Les négociations préparatoires à un futur traité international garantissant les droits fondamentaux de l’environnement ont accouché d’un texte sans substance. Une poignée de pays, dont les Etats-Unis, le Brésil et la Russie, ont fait barrage à l’adoption de principes juridiques contraignants..
C’est un mauvais signal pour la protection de la planète qui vient d’être envoyé depuis Nairobi. Les négociateurs des près de 120 pays réunis au sein du groupe de travail mandaté par l’ONU dans la capitale kényane pour trancher sur l’opportunité de mettre en oeuvre un pacte mondial pour l’environnement se sont entendus sur bien peu de choses. Le contenu du texte examiné jeudi n’avait plus aucune substance par rapport au « papier » initial sur lequel les discussions s’étaient engagées lundi.
Au point qu’il était impossible d’aller plus loin et de préparer la suite, à savoir la préparation immédiate d’un comité préparatoire à l’organisation d’une conférence internationale fondatrice de ce pacte en 2021. «On a loupé une occasion. On en retrouvera pas d’autre avant cinq ou six ans », déplore Yann Aguila, avocat à Paris et co-artisan de ce projet repris par Laurent Fabius, ancien président de la conférence de Paris sur le climat, et défendu par Emmanuel Macron sur la scène internationale.


Un projet à valeur universelle
Dans l’idée de ses initiateurs, un réseau international de juristes , il s’agit de garantir à la nature des droits fondamentaux universellement reconnus, à l’image des droits de l’homme. Les juridictions de chaque pays, mais aussi leurs législateurs et les ONG, auraient la possibilité de s’appuyer sur les principes édictés dans ce pacte pour faire avancer la cause de l’environnement de façon très pertinente.

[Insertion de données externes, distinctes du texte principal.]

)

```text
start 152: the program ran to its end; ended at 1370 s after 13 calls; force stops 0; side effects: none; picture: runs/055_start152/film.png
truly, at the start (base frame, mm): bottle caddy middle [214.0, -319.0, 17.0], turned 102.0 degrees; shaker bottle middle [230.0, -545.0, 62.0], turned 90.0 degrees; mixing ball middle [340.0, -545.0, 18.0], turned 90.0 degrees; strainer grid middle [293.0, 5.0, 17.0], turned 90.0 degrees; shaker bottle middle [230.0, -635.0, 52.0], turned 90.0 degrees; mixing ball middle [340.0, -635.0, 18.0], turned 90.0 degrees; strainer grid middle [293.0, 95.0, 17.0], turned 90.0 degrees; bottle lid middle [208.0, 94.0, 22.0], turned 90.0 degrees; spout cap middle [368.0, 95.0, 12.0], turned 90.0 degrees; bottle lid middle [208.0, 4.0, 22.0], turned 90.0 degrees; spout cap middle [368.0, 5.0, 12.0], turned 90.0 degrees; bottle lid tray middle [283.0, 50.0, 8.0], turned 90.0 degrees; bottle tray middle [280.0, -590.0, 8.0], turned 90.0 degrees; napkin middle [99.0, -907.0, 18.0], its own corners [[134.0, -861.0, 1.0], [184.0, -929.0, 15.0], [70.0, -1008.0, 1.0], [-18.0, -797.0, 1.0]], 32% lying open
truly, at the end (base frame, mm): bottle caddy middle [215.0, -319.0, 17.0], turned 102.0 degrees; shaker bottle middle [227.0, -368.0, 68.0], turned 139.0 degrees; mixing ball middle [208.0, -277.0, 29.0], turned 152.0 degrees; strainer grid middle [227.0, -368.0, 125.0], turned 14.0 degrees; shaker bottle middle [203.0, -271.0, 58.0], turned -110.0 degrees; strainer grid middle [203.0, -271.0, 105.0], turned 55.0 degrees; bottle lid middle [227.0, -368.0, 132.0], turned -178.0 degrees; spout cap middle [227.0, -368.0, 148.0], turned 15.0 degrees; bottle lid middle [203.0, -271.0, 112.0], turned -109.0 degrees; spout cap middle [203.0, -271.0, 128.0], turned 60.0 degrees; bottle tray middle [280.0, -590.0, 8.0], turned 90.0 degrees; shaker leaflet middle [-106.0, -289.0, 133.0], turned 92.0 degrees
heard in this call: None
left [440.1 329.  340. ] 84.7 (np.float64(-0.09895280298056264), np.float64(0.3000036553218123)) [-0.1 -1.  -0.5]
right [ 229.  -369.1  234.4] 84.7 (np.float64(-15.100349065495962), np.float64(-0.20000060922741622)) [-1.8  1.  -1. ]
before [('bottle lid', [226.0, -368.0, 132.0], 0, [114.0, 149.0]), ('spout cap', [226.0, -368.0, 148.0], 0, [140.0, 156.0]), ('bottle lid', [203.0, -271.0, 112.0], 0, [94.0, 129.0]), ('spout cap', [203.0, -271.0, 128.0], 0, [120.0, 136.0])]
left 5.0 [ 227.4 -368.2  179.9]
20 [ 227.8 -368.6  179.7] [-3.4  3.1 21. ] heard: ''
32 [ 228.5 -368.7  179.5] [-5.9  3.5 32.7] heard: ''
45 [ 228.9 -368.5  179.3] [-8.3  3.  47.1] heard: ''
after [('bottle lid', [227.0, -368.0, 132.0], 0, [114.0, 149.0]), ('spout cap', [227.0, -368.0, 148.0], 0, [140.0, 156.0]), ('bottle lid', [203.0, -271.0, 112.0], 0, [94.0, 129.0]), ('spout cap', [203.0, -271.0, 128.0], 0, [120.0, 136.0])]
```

Beaucoup plus que ne peut le faire la déclaration de Rio de 1992.
Le texte à l’étude égraine ainsi 20 principes déjà en vigueur en totalité ou en partie dans différents pays. Y figurent notamment les principes de précaution, de pollueur-payeur, d’information du public, de résilience, de prévention ou encore de réparation des dommages causés à l’environnement.


Six Etats hostiles
Une démarche à laquelle une centaine de pays ont déclaré vouloir adhérer mais qui ne fait pas l’unanimité, comme il est de règle dans les délibérations des assemblées onusiennes. A Nairobi, les représentants de six Etats s’y sont opposés en tête desquels les Etats-Unis, notamment suivis par le Brésil, la Russie et l’Egypte, « souvent avec virulence », regrette Yann Aguila. A force de le torpiller à coup de formules édulcorantes, ces pays ont fini par faire couler le projet de pacte dans son essence même. Au final, les discussions ont débouché sur une déclaration politique, sans réelle portée.
Le renflouement de cette initiative ambitieuse n’est cependant pas chose impossible. Elle pourrait commencer à refaire surface dans le cadre des grandes conférences sur l’environnement que les Nations-Unies organisent tous les 10 ans (Stockholm en 1972, Rio en 1992, Johannesburg en 2002, Rio + 20 en 2012). La prochaine doit se tenir en 2022.